Es gibt übrigens Artgenossen von dir, die haben längst angefangen, den Kriegsopfern zu helfen, und manche haben sogar Platz gemacht in ihrer Wohnung oder ihrem Haus, damit andere wieder ein Dach über dem Kopf haben. Und was machst du? Du erklärst deiner Frau, warum es Kriege gibt, und gehst zufrieden ins Bett, wenn sie nicht mit Gegenständen nach dir geworfen hat. Hast du dich schon mal gefragt, ob Häuser ihren temporären Inhalt genauso niedlich finden wie umgekehrt? Ob Häuser mit ihren Bewohnern glücklich sind? Oder konkret, ob ich mir in meinem Innern nicht auch was anderes vorstellen oder gar wünschen, ja, aus tiefstem Steinherzen ersehnen könnte als dich unempathische Nuss?!
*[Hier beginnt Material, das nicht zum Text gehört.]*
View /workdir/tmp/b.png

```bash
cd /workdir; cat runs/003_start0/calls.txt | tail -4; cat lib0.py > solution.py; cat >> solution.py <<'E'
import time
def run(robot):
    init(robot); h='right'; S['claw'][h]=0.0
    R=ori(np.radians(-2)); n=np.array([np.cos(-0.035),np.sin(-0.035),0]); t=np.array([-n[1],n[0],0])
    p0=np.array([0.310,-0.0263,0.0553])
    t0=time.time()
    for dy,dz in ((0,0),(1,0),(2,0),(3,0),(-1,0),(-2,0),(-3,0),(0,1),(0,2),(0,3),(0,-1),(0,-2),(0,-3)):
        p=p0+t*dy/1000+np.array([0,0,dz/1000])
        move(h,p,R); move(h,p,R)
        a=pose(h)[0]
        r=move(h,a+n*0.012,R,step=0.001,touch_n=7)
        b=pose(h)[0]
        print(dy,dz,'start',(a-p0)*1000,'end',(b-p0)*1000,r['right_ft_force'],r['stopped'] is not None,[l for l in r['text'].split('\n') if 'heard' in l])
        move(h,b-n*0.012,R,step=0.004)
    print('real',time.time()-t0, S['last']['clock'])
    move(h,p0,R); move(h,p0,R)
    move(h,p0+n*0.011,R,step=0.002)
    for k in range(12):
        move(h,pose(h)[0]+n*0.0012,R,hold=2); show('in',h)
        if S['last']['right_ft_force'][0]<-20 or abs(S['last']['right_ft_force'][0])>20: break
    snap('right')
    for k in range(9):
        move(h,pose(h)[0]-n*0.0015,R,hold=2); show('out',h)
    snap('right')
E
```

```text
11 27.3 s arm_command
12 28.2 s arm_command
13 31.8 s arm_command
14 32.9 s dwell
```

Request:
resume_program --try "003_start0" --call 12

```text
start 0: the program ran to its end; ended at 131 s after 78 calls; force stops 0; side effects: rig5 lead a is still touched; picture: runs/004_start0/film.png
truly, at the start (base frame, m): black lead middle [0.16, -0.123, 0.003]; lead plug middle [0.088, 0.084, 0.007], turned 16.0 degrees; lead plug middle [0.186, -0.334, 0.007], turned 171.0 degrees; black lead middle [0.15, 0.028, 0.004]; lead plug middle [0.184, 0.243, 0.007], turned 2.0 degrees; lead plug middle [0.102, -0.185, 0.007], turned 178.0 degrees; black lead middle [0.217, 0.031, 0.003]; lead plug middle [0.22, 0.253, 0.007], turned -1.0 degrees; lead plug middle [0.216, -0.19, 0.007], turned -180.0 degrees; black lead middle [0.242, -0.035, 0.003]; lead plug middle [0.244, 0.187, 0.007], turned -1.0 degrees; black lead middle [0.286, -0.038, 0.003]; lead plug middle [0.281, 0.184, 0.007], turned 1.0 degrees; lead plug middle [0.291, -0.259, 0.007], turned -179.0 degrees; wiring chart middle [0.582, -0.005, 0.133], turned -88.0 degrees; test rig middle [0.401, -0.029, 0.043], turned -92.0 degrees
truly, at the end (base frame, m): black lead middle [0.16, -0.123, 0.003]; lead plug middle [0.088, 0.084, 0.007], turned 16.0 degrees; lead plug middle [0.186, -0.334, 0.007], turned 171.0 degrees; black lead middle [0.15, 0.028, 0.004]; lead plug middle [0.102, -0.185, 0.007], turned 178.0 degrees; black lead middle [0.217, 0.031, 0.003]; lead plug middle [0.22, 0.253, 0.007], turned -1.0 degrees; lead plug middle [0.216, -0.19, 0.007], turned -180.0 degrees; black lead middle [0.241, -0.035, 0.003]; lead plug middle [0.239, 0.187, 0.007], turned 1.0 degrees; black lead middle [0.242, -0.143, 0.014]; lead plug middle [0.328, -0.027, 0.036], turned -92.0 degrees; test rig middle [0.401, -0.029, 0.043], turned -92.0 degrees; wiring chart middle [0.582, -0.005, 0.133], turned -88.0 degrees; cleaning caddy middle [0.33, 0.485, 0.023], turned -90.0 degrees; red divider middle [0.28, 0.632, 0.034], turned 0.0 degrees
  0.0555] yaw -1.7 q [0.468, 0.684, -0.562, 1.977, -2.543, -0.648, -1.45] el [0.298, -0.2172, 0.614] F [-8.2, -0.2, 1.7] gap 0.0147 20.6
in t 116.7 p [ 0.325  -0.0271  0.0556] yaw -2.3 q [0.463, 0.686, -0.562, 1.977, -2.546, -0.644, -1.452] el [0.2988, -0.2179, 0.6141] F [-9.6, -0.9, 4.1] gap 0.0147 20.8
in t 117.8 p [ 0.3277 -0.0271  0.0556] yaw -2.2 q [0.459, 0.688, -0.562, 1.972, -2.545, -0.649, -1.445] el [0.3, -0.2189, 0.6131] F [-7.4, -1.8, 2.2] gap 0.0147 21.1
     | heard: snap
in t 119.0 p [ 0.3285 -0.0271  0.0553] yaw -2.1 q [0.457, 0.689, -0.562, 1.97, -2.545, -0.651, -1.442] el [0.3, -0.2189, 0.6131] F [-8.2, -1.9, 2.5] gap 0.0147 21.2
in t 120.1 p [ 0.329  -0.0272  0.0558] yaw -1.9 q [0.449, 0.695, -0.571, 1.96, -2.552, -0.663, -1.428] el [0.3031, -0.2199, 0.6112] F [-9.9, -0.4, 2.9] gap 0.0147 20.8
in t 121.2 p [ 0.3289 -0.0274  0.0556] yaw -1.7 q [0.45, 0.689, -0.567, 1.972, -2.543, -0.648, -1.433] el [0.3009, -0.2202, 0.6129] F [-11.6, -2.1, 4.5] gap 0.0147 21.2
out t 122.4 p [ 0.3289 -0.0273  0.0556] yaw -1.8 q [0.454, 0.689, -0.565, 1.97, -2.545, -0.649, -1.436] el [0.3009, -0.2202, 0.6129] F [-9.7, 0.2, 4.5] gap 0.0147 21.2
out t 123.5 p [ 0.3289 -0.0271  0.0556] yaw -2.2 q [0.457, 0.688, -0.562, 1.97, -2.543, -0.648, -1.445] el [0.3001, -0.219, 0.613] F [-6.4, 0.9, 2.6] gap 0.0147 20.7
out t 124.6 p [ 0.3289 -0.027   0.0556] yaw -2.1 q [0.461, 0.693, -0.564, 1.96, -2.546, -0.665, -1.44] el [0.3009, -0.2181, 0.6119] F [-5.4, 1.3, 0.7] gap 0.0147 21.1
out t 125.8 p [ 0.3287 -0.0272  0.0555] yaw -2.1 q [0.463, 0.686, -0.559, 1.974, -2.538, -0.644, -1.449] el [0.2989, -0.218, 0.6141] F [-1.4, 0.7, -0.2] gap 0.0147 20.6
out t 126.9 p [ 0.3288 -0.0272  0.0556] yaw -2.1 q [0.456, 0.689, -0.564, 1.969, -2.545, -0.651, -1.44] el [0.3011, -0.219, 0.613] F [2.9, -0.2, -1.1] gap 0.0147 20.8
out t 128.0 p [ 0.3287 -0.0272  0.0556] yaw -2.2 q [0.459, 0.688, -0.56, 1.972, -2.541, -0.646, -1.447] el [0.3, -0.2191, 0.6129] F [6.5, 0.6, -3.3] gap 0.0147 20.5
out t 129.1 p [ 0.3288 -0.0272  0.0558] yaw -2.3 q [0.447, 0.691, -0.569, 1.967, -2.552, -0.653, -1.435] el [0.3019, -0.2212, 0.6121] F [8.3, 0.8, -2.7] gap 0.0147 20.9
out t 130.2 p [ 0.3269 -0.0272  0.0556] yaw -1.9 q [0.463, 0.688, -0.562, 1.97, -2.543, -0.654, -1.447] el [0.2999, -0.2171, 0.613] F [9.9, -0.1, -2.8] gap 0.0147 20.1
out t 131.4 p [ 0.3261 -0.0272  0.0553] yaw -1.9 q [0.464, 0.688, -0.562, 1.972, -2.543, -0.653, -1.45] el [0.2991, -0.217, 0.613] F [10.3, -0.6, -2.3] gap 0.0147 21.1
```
Damit du es weißt: Wir Häuser leiden mit, wenn unsere Schwestern und Brüder von irgendwelchen geisteskranken Menschen bombardiert werden. Uns ist es nicht egal, dass in Charkiw die Blüte der sowjetischen Moderne, der Konstruktivismus oder, wie du sagen würdest, der Bauhausstil gerade in ein Steinmehlgebirge verwandelt wird. Wir schreien vor Schmerz, wenn die Menschen vor Angst schreiend ihre Häuser verlassen oder aber, weil sie das nicht mehr geschafft haben, unter deren zerstückelten Körpern sterben müssen.
Und ich sag dir noch was: Auch unsere entfernteren Verwandten vergessen wir nicht, seit eure Medien bequem nur noch den Nachbarkrieg übertragen. Wir denken immer noch mit Stolz und mit Wut an die frühislamischen Pfefferkuchenhäuser von Sanaa, die erst von eurem Klimawandel kaputtgeregnet wurden, jetzt von den Raketen eures Lieblingskunden Saudi-Arabien ausgelöscht werden. An die stilvollen orthodoxen Kirchen von Tigray, die in einer Koproduktion von korrupten Separatisten, Truppen eines größenwahnsinnigen Friedensnobelpreisträgers und einer unmenschlichen Nachbardiktatur eliminiert werden. An die Häuser der Bauern und Bäuerinnen von Afrin und den anderen okkupierten Kantonen des nordsyrischen Rojava, zerschossen von deutschen Panzern, in denen türkische NATO-Alliierte saßen und weiter sitzen.
Bist du noch da? Nee, ich frag nur, weil ihr Menschen oft wegrennt, wo nachgedacht wird. Sich gruseln ist ja auch angenehmer. Na dann, grusel dich weiter vor deinem Fernseher. Und freu dich auf zu Hause jeden Abend, wenn du von deinem Bullshit-Job kommst. Nur guck bitte nicht genauer hin im Haus. Wir Häuser sind solidarisch. Ich schick immer mal einen Stein in die Ukraine, ein Stück Regenrinne nach Jemen, eine Türklinke nach Tigray. Du merkst es nicht, und ich kann es geben. Ewig steh ich eh nicht. Spätestens, wenn eure Totrüstung sich ihren Namen verdient hat und Krieg endlich auf der ganzen Welt herrscht, bin ich weg. So lange wünsche ich dir einen geruhsamen Feierabend.